Feb 8, 2009

DOS ATTACKS

Types of Denial of Service (DoS) attacks
These are a few of the classic denial of service attacks. Most of these rely upon weaknesses in the TCP/IP protocol. Vendor patches and proper network configuration have made most of these denial of service attacks difficult or impossible to accomplish.
Flood Attack
The earliest form of denial of service attack was the flood attack. The attacker simply sends more traffic than the victim could handle. This requires the attacker to have a faster network connection than the victim. This is the lowest-tech of the denial of service attacks, and also the most difficult to completely prevent.
Ping of Death Attack
The Ping of Death attack relied on a bug in the Berkeley TCP/IP stack which also existed on most systems which copied the Berkeley network code. The ping of death was simply sending ping packets larger than 65,535 bytes to the victim. This denial of service attack was as simple as:
ping -l 86600 victim.org
SYN Attack
In the TCP protocol, handshaking of network connections is done with SYN and ACK messages. The system that wishes to communicate sends a SYN message to the target system. The target system then responds with an ACK message. In a SYN attack, the attacker floods the target with SYN messages spoofed to appear to be from unreachable Internet addresses.
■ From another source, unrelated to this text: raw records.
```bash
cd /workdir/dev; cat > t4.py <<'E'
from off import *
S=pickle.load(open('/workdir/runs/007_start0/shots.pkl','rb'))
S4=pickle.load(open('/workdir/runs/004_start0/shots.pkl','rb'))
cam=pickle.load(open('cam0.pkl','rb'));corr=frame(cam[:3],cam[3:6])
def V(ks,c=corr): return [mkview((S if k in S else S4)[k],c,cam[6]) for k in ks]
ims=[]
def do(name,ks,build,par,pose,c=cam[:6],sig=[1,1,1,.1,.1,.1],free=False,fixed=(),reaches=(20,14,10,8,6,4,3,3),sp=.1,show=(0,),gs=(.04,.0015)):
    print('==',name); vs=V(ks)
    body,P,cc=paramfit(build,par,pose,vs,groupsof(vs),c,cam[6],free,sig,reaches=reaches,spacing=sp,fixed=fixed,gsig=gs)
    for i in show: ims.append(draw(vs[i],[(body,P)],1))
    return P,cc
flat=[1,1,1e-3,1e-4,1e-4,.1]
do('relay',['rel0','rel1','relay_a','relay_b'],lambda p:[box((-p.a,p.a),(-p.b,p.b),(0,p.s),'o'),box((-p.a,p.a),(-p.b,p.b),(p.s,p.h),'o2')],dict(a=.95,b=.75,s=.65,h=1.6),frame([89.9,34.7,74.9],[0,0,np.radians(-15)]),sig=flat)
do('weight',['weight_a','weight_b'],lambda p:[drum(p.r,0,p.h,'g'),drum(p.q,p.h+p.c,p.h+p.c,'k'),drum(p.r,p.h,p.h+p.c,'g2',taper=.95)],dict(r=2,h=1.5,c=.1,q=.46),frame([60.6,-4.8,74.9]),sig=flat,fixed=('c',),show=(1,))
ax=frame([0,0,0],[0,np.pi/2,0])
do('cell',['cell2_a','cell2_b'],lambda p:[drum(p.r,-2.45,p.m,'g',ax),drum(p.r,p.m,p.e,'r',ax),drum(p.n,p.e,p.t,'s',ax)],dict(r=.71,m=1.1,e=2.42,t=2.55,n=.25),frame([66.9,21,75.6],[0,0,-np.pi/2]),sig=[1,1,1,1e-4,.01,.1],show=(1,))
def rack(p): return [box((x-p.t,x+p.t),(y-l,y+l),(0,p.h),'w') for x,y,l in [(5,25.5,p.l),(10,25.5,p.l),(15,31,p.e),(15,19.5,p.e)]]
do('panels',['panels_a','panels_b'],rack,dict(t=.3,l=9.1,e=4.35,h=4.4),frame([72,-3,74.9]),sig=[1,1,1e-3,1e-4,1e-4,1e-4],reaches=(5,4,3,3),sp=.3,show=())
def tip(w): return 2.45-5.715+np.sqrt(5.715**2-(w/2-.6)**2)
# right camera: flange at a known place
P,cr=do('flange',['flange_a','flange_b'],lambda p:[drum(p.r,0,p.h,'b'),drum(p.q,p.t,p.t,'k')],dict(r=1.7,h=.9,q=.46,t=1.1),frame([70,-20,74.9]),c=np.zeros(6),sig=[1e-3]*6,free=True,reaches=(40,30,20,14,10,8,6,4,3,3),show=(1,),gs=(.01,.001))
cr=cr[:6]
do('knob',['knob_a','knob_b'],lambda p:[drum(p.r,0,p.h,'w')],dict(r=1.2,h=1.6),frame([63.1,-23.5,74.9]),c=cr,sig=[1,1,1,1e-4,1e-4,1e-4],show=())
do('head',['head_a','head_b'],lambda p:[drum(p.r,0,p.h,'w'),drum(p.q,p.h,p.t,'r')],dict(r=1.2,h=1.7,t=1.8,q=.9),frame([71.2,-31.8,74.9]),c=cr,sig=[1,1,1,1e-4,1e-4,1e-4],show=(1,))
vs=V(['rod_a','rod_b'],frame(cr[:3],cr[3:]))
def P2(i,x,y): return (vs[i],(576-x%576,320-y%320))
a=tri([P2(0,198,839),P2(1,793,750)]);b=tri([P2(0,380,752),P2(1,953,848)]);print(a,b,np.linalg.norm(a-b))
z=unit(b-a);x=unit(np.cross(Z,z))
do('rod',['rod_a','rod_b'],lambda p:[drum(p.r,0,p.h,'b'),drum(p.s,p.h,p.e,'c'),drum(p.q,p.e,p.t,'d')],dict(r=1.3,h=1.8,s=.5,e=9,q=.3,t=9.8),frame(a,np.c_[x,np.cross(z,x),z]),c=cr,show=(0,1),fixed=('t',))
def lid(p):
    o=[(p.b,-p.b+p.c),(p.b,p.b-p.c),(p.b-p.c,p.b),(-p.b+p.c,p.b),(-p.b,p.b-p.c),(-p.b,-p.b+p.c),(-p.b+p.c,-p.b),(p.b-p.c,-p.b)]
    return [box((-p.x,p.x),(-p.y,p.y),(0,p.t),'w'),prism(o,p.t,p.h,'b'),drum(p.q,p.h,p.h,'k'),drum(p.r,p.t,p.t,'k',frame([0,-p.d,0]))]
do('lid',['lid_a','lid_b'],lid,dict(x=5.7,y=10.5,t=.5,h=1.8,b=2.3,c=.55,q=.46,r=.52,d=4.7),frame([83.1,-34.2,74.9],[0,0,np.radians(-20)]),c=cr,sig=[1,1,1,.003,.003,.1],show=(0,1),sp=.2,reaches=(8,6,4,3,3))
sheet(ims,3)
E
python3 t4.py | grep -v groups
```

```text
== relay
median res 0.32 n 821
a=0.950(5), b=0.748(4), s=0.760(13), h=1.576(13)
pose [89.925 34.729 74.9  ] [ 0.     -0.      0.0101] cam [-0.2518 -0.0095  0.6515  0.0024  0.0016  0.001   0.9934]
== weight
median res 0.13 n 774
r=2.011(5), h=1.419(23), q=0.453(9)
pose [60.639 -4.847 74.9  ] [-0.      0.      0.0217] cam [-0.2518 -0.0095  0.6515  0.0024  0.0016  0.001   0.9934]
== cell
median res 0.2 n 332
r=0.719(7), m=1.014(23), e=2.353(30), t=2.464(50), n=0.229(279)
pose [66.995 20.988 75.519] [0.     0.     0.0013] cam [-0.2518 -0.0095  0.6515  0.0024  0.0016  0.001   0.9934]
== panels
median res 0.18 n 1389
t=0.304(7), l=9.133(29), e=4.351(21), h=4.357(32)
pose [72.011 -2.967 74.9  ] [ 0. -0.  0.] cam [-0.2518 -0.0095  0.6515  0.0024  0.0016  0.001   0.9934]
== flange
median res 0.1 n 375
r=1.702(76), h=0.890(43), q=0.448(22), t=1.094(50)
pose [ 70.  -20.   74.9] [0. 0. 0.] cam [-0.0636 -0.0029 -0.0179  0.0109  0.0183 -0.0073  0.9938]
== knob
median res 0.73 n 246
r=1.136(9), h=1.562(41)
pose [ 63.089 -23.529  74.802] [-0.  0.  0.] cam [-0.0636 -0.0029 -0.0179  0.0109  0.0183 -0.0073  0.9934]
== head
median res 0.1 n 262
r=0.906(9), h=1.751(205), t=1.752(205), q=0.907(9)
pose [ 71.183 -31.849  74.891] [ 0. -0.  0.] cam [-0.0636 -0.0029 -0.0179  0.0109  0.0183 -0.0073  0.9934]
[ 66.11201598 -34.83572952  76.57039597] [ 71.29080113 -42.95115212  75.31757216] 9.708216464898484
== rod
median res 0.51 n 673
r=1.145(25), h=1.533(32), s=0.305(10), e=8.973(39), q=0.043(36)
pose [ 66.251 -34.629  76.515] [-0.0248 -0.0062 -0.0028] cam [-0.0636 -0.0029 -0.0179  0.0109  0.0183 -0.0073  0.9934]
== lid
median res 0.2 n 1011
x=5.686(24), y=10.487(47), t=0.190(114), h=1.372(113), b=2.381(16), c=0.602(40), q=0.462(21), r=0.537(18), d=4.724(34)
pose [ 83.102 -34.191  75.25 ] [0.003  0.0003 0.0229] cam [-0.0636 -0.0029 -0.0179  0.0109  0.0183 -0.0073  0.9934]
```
This fills up the buffer space for SYN messages on the target machine, preventing other systems on the network from communicating with the target machine.
Teardrop Attack
The Teardrop Attack uses IP's packet fragmentation algorithm to send corrupted packets to the victim machine. This confuses the victim machine and may hang it.
Smurf Attack
In the Smurf Attack, the attacker sends a ping request to a broadcast address at a third-party on the network. This ping request is spoofed to appear to come from the victims network address . Every system within the broadcast domain of the third-party will then send ping responses to the victim.

Distributed Denial of Service (DDoS) attacks
A Distributed Denial of Service (DDoS) attack is a denial of service attack which is mounted from a large number of locations across the network.
DDoS attacks are usually mounted from a large number of compromised systems. These systems may have been compromised by a trojan horse or a worm, or they might have been compromised by being hacked manually.
These compromised systems are usually controlled with a fairly sophisticated piece of client-server software such as Trinoo, Tribe Flood Network, Stacheldraht, TFN2K, Shaft, and Mstream.
The Mydoom worm attempted DDoS attacks against SCO and Microsoft from the systems which it infected.
DDoS attacks can be very difficult to defend against.
IP address spoofing denotes the action of generating IP packets with fake source IP addresses in order to impersonate other systems or to protect the identity of the sender. Spoofing can also refer to forging or using fake headers on emails or netnews to - again - protect the identity of the sender and to mislead the receiver or the network as to the origin and validity of sent data.